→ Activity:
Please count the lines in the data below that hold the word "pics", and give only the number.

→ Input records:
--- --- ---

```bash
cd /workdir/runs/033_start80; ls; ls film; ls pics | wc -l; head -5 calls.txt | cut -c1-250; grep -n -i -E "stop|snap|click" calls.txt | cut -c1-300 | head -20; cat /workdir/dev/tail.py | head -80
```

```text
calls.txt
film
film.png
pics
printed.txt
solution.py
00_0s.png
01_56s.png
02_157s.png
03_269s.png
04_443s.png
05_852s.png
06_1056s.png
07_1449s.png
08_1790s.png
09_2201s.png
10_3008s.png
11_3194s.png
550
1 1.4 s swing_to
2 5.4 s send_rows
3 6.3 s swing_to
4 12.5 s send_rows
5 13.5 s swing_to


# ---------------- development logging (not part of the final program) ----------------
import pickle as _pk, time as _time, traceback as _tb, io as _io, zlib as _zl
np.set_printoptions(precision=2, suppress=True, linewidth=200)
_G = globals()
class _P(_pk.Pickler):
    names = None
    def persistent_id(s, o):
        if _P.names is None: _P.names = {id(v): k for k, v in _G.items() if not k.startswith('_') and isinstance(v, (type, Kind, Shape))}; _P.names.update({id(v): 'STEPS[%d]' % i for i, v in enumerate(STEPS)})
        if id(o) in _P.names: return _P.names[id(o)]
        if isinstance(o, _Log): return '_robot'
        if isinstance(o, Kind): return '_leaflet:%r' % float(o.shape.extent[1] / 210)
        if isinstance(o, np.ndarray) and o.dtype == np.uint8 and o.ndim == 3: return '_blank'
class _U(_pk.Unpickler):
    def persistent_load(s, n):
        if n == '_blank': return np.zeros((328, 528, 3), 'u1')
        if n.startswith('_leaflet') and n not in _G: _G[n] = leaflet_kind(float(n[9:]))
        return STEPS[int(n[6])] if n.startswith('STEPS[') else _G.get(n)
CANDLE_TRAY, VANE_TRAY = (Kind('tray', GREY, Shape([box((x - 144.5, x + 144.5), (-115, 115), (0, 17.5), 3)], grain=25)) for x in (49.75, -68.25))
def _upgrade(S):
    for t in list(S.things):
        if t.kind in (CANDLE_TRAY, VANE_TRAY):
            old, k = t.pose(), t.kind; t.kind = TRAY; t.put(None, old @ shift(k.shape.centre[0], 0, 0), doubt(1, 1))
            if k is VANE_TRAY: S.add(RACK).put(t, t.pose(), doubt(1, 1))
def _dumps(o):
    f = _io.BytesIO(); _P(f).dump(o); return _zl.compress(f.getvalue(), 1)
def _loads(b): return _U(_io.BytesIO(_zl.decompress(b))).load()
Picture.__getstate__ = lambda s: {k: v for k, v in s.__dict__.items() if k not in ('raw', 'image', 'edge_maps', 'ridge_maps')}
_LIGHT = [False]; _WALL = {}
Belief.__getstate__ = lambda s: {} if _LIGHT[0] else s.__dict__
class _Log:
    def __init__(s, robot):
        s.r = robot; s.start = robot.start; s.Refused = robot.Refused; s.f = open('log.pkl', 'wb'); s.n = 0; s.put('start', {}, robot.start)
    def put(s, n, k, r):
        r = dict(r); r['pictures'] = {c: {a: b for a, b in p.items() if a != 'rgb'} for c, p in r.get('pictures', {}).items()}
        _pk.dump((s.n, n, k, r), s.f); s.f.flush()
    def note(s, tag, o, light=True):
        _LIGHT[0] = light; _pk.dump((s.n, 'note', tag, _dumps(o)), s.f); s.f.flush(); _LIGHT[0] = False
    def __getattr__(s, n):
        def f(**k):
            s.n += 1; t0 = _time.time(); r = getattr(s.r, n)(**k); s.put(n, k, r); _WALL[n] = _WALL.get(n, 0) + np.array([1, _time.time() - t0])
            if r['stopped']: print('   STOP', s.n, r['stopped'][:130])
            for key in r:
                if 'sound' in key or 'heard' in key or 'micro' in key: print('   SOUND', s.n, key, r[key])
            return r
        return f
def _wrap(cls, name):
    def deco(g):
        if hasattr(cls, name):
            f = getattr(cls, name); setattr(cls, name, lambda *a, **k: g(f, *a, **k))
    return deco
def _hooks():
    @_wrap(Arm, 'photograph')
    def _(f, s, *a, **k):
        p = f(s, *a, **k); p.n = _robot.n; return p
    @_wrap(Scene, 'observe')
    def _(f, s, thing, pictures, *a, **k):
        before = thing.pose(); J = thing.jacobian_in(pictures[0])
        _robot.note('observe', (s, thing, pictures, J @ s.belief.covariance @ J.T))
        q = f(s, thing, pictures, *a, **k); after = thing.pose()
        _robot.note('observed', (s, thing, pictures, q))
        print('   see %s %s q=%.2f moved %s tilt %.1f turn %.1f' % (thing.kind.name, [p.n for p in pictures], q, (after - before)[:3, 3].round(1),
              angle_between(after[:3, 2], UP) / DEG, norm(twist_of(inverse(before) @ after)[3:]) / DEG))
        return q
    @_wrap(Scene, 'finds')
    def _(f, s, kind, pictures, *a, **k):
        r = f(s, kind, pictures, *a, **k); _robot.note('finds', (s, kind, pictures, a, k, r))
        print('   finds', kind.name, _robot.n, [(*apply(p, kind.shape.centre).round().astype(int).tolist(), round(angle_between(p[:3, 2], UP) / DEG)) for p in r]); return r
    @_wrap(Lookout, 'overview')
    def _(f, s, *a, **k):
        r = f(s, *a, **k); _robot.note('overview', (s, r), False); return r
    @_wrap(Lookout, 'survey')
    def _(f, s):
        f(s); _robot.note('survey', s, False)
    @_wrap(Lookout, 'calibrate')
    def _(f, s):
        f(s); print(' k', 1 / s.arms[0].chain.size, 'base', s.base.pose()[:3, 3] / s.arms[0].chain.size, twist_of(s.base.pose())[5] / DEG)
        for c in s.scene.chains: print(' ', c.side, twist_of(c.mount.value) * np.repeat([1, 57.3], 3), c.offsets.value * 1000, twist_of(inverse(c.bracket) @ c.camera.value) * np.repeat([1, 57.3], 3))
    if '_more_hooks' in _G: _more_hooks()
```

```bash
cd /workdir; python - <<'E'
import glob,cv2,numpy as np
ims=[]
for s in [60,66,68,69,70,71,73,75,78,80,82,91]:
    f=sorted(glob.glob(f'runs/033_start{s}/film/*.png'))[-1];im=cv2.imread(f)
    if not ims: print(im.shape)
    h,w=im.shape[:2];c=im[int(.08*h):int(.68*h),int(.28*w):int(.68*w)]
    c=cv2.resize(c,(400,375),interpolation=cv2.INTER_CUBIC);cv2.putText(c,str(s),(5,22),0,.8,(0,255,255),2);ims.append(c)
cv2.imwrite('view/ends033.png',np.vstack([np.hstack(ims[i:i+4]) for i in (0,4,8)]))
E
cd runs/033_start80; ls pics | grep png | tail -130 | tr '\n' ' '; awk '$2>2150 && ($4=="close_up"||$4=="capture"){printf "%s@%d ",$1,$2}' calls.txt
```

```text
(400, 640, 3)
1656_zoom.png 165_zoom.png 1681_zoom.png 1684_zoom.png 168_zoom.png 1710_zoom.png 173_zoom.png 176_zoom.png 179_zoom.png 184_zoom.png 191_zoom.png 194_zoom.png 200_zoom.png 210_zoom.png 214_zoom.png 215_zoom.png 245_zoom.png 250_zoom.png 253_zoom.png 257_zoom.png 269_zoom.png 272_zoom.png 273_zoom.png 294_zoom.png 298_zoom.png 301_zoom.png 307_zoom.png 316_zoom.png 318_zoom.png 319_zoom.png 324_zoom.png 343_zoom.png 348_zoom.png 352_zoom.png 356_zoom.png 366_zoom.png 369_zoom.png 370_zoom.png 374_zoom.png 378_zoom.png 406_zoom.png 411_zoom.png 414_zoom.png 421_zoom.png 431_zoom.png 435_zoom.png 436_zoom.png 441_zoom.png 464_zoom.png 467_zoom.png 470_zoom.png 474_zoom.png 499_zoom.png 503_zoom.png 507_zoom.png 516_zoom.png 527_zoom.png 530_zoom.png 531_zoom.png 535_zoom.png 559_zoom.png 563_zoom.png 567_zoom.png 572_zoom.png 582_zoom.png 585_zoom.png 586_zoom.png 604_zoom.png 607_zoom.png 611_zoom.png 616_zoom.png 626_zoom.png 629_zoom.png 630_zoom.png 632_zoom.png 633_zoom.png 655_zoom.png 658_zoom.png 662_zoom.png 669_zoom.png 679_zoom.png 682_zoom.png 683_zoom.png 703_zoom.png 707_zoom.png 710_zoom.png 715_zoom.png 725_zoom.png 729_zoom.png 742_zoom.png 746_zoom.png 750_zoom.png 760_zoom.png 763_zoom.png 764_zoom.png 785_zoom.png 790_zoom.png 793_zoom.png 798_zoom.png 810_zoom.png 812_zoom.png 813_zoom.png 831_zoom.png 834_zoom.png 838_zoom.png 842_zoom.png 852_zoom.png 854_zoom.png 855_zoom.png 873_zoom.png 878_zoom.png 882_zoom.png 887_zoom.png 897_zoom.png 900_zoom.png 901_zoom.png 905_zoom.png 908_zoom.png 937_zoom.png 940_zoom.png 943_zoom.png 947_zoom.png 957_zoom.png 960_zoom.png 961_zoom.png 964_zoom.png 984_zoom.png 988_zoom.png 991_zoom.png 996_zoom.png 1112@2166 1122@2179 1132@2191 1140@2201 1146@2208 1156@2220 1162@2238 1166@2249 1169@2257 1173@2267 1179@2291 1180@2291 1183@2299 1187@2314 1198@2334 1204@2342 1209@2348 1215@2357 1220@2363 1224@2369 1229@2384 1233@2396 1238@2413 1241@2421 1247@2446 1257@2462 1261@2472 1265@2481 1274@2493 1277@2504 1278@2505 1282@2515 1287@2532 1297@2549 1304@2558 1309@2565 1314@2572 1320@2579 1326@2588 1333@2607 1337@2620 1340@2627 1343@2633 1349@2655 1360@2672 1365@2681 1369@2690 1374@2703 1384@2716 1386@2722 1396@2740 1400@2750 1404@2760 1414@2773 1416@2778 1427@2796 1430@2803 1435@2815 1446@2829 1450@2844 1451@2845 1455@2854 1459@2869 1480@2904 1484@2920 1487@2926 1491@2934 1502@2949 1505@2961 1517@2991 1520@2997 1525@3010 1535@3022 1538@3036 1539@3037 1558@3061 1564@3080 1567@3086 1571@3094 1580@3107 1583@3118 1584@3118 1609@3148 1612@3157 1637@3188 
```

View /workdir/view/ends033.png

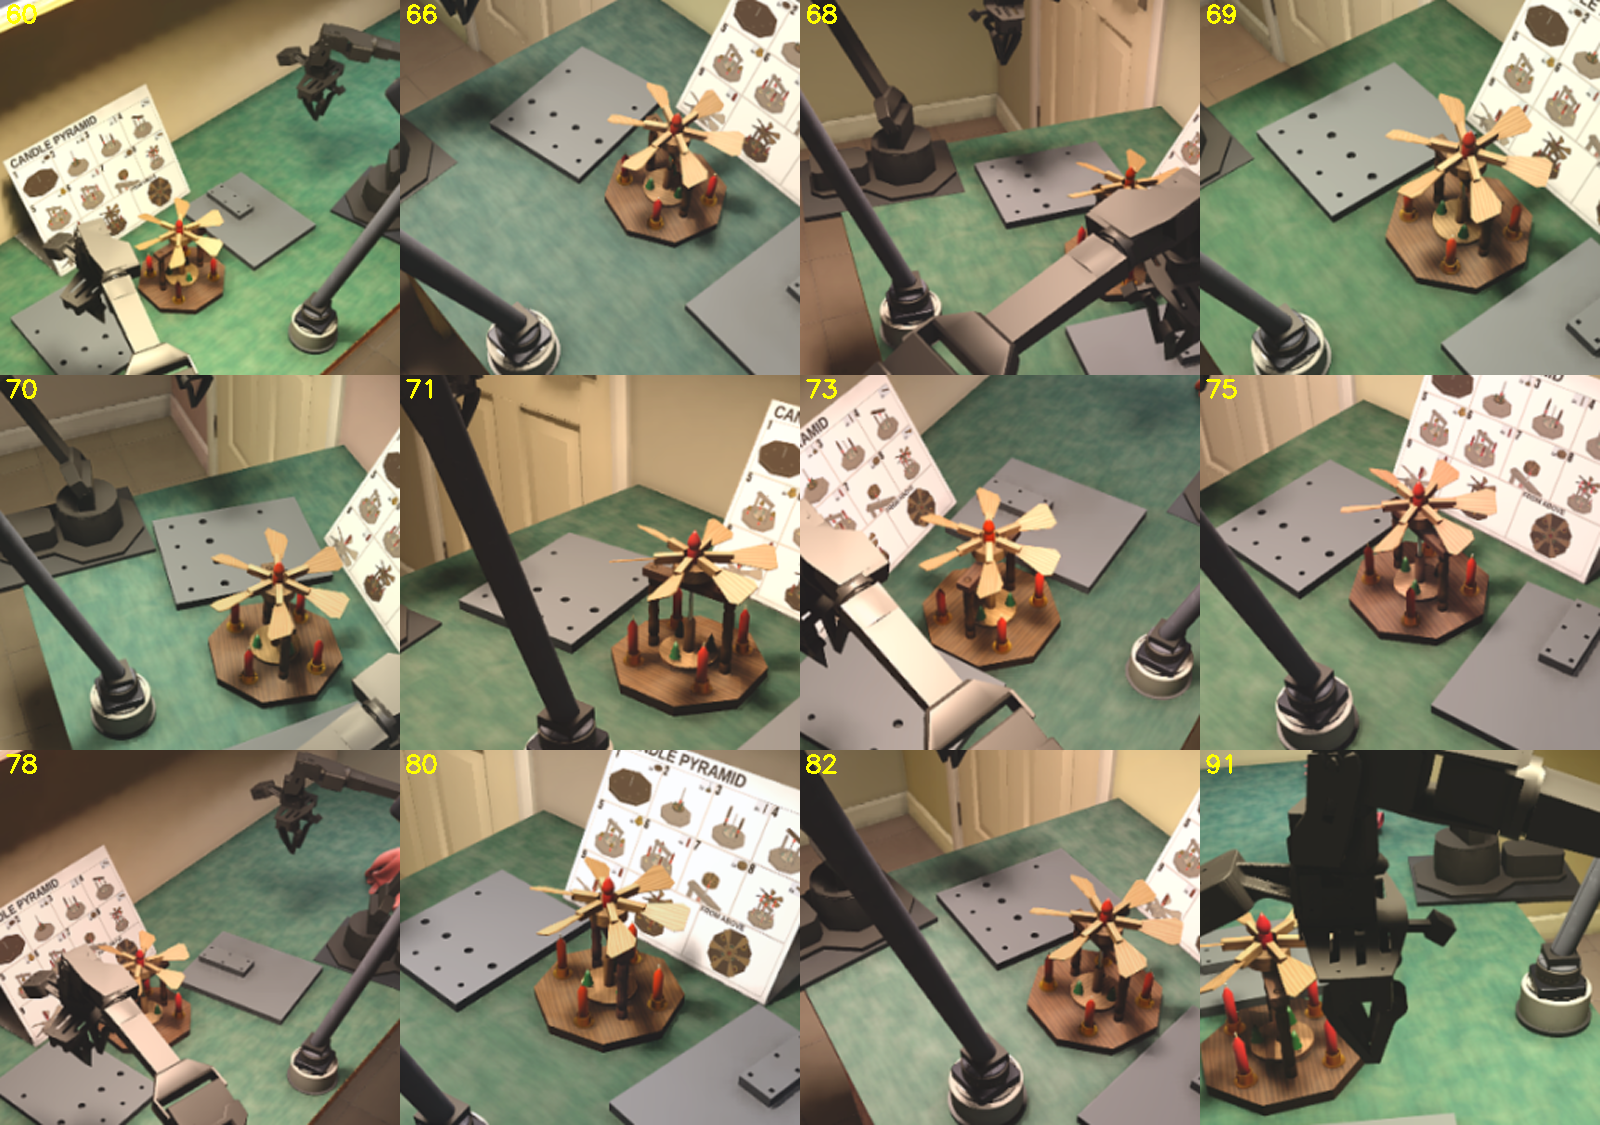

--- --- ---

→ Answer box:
3